I left Terrance and walked to the house. I called the local news services and informed them of Terrance and his mysterious growth cycles, and I said that I intended to tend to his needs until his rightful owner came to claim him.

I returned to the rear yard to check on Terrance. Once again, he had doubled in size. Soon, he would be too large for the yard! In preparation for his next growth spurt, I led Terrance down the alley and across the street, to a large field near my house. There, Terrance would have sufficient grass upon which to feed and sufficient water to drink, there being a small creek running through the field.
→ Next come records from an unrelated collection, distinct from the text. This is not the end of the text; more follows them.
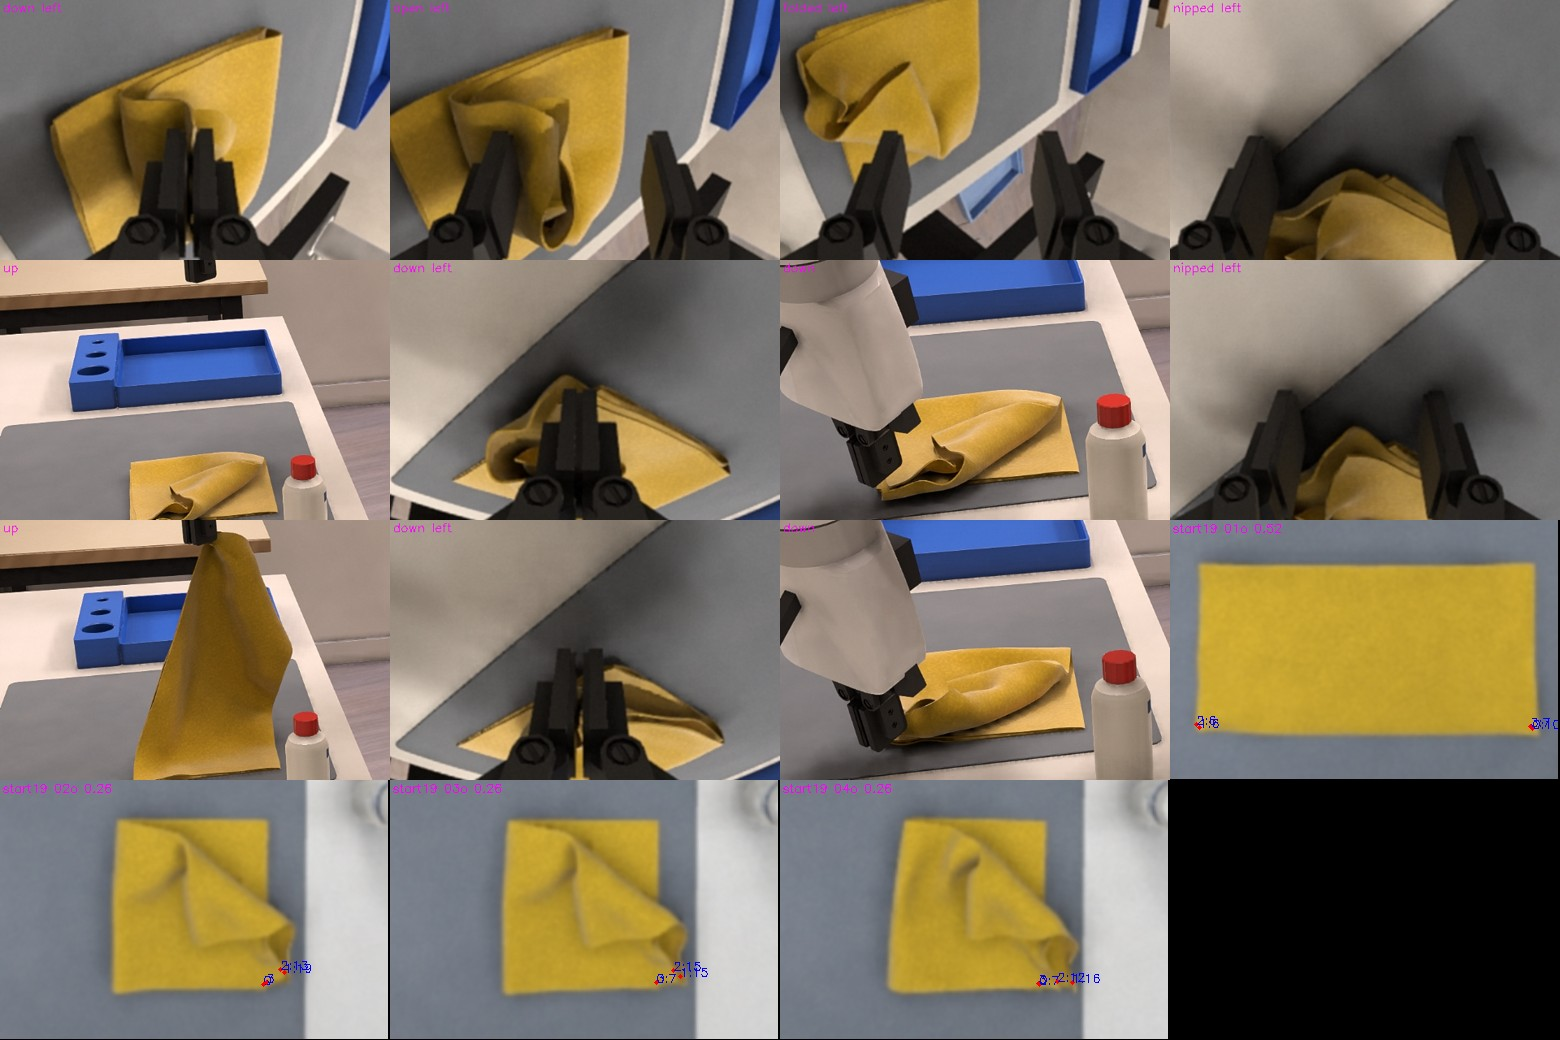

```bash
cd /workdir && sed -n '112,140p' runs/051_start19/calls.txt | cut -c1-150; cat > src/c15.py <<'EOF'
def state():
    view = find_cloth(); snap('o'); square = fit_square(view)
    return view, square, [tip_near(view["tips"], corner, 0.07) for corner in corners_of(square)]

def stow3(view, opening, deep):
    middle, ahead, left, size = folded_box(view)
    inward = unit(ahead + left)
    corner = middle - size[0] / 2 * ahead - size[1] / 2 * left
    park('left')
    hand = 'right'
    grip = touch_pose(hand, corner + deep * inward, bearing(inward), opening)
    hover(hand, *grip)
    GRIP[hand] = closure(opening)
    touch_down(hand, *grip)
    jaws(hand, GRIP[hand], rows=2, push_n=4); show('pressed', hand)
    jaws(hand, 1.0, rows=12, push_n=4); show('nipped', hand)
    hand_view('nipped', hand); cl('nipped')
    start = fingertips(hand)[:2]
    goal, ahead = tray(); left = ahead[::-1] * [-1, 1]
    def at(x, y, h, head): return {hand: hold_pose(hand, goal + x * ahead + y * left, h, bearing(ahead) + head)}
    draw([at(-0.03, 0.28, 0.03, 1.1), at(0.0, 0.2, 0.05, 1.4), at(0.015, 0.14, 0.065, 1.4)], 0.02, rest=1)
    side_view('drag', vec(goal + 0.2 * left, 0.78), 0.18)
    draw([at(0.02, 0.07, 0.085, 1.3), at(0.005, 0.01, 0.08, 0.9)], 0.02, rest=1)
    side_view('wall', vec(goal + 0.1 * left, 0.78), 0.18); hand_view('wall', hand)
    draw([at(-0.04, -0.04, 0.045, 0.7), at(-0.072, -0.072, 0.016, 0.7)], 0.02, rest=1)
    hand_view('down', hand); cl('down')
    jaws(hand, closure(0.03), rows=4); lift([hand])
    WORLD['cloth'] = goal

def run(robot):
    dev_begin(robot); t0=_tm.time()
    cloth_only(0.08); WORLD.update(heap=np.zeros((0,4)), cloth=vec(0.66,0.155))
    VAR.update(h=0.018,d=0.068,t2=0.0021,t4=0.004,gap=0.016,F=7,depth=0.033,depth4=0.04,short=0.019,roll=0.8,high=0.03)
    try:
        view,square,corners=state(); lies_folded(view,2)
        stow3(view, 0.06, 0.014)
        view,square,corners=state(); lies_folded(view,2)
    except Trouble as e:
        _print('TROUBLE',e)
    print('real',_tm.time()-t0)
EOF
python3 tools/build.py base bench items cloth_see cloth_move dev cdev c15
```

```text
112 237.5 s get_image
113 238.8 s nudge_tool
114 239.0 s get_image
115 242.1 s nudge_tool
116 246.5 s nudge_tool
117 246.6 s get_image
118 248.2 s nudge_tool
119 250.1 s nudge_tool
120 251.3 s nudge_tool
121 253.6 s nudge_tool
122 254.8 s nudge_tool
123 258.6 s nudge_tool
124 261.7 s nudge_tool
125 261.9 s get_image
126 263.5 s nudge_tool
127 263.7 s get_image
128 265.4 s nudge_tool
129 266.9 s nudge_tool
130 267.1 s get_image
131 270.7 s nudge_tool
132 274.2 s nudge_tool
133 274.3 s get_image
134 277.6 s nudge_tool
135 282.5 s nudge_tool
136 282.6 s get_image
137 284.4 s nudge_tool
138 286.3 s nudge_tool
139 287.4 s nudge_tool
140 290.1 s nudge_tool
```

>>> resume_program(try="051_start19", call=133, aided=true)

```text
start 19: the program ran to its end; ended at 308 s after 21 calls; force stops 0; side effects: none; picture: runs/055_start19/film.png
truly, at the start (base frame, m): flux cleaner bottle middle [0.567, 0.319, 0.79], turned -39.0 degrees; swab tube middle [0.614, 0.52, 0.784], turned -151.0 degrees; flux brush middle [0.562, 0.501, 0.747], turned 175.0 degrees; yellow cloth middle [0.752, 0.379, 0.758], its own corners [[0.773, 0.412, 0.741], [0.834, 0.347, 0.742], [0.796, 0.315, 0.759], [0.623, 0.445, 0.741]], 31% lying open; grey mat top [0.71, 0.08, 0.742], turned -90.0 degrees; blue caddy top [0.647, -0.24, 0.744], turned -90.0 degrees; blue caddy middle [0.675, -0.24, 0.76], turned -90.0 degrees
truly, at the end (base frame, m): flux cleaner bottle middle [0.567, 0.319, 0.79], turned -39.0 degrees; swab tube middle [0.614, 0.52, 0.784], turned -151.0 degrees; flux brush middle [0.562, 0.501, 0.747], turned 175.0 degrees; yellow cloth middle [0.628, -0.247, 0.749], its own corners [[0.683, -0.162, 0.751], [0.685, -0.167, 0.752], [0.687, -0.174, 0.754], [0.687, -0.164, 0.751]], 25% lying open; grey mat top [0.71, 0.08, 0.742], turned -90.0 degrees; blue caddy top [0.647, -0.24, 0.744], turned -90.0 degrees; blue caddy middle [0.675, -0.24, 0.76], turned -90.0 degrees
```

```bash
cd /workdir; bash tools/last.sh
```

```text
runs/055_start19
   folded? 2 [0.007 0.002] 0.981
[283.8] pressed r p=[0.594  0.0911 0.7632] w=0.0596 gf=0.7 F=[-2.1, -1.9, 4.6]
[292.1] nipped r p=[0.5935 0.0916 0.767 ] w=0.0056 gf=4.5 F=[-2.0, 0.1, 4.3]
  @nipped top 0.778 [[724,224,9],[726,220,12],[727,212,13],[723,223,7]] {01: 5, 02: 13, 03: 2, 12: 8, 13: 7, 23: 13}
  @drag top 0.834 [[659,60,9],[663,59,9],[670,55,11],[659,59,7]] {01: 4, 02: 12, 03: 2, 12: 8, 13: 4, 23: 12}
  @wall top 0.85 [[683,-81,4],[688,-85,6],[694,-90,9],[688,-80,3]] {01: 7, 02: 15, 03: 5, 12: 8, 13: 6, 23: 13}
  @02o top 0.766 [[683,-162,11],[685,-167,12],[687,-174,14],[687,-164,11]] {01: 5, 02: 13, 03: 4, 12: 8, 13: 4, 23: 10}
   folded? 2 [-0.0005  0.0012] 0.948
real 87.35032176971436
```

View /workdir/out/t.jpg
Suddenly, the street was filled with vehicles bearing the logos of news media, and the sky was filled with helicopters that were similarly identified. One of the helicopters—bearing the logo of the Fox News Channel—landed near me, where I stood, watching over Terrance. From the helicopter, Laurie Dhue appeared, with camera crew in tow. Laurie began interviewing me. She showed great interest in the story and considerable concern for Terrance—who doubled in size during the interview!

An enormous helicopter—bearing the insignia of PETA—hovered over us and landed nearby. A spokesperson appeared and confronted me, saying that I had no right whatever to “the creature,” as she called Terrance, and that she would now see that “the best interests of the creature” were served! Laurie Dhue was visibly disturbed, and I loudly protested the removal of Terrance from my care. Armed guards from the PETA helicopter appeared, and a team carrying a large stainless-steel cage accompanied them. All appeared to be lost!

Laurie Dhue whispered to me, “You should not give up hope. I am going to make a call. Please trust me. All will be well.” I took solace from her words, yet I feared the worst. The men with the cage were descending upon Terrance!

Suddenly, a S.W.A.T. team from the local police department appeared and forced the PETA personnel away from Terrance. The S.W.A.T. team leader held forth a court order, signed by a local judge, that gave temporary custody of Terrance to me. The PETA spokesperson argued that a local judge had no say in the matter and that she would soon have this court order rescinded. I felt saddened by what seemed to be a harsh reality.

Suddenly, another helicopter appeared and landed. Governor Arnold Schwarzenegger appeared, followed by a large contingent from the California National Guard. The Governor posed with me and Terrance, the media photographers converged and greedily photographed us, and the crowd that had gathered cheered loudly.